Apple Intelligence Servers Expected to Get All-New, Turbocharged Chip

Apple Intelligence servers are currently powered by the M2 Ultra chip, and they are expected to start using M4 series chips next year. In an eventual move away from Mac chips for server use, The Information today reported that Apple is developing a new server chip that will offer even faster performance for AI features.

Apple Intelligence iPhone 16
The report said the new chip contains "many duplicates" of Apple's Neural Engine, so it sounds like it will offer turbocharged performance for AI processing.

At least a trio of companies are believed to be involved with the chip. Apple is said to be handling the overall design of the chip, while Broadcom is said to be providing some networking technology for it. TSMC is expected to begin mass production of the chip in 2026, using its third-generation 3nm process, known as N3P. That is the same process expected to be used for the A19 chips in the iPhone 17 models next year.
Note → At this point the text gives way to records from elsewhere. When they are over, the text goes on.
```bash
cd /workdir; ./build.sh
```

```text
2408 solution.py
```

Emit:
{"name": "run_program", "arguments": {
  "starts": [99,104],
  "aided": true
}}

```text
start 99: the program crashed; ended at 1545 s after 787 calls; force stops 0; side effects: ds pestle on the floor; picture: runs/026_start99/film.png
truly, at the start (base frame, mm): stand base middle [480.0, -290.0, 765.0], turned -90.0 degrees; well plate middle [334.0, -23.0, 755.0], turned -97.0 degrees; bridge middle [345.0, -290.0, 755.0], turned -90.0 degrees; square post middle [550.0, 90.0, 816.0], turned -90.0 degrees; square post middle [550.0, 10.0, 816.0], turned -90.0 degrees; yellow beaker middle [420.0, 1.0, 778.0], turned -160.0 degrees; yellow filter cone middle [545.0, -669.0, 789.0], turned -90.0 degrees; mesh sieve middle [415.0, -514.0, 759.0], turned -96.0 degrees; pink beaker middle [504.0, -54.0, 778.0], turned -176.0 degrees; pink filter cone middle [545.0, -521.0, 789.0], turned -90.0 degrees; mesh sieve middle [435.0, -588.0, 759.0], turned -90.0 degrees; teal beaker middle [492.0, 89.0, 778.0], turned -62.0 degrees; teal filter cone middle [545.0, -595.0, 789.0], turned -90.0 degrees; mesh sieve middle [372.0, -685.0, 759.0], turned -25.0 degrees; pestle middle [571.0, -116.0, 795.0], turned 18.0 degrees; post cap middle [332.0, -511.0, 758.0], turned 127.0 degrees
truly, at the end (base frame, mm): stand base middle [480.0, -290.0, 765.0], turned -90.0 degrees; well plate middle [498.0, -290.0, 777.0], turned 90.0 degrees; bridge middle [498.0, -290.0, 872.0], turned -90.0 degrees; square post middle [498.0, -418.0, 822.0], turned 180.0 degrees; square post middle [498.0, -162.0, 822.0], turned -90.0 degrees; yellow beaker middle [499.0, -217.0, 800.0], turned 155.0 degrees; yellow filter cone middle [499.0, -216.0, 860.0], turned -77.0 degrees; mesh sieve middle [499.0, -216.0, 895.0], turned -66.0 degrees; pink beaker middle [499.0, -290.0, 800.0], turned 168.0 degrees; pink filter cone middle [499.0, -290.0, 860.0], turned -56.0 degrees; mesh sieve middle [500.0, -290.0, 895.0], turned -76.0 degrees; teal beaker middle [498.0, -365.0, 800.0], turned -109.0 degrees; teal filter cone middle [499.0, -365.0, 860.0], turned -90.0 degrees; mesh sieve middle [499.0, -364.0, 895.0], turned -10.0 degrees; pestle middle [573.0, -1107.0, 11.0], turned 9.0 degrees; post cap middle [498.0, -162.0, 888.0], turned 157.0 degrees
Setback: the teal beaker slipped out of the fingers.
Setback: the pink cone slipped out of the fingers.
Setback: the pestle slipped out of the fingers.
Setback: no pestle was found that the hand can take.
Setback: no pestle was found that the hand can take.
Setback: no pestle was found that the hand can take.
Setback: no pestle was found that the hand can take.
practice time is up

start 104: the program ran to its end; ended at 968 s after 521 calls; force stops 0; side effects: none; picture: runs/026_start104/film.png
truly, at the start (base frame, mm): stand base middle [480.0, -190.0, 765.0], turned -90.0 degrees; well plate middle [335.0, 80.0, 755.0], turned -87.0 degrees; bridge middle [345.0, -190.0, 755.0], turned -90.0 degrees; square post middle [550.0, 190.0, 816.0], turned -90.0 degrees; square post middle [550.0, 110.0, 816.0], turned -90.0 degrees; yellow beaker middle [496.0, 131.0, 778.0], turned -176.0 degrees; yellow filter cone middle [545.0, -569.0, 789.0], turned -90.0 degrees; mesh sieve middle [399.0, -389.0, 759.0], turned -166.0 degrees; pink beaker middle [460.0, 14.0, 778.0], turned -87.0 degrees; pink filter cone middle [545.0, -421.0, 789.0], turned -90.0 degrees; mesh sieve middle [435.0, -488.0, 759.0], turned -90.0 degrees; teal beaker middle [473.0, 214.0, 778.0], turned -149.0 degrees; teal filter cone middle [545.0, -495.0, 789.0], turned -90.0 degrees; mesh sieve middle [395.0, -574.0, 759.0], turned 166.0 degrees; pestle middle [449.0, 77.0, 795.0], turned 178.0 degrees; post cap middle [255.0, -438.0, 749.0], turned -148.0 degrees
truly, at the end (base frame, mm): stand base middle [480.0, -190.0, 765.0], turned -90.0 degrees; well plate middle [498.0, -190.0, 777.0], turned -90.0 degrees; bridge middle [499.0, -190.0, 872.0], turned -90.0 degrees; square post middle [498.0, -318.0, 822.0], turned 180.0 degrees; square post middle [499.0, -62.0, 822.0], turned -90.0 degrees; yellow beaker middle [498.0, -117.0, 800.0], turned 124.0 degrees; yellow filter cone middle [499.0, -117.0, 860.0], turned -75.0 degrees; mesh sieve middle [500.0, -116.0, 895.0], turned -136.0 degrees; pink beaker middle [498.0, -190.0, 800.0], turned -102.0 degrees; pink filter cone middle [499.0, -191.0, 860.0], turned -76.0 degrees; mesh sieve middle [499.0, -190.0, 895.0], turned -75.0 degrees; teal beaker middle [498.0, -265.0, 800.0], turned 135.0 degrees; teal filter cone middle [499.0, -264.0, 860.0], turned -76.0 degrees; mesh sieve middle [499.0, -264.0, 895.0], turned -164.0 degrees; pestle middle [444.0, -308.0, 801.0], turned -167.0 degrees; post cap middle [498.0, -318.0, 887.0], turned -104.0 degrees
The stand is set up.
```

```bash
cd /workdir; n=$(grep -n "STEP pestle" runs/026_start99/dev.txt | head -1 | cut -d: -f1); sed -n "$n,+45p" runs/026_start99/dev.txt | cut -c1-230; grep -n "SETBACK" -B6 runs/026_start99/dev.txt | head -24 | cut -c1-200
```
The chip will likely power some Apple Intelligence features that rely on server-based generation, such as Image Playground, according to the report:

Apple will likely use the new AI chip it is developing for inference, where the chip processes new data—such as a user describing a possible image—and applies them to the models to generate an output, like producing the image itself.

More on Broadcom's involvement, from the report:

Like Google, Apple is relying on Broadcom for technology to network or link the chips together so they can work in unison to compute data more quickly. That technology has been one of the key drivers of AI development, making it possible to compute the massive amounts of data required to train and run LLMs. Networking technology is one of Broadcom's key strengths.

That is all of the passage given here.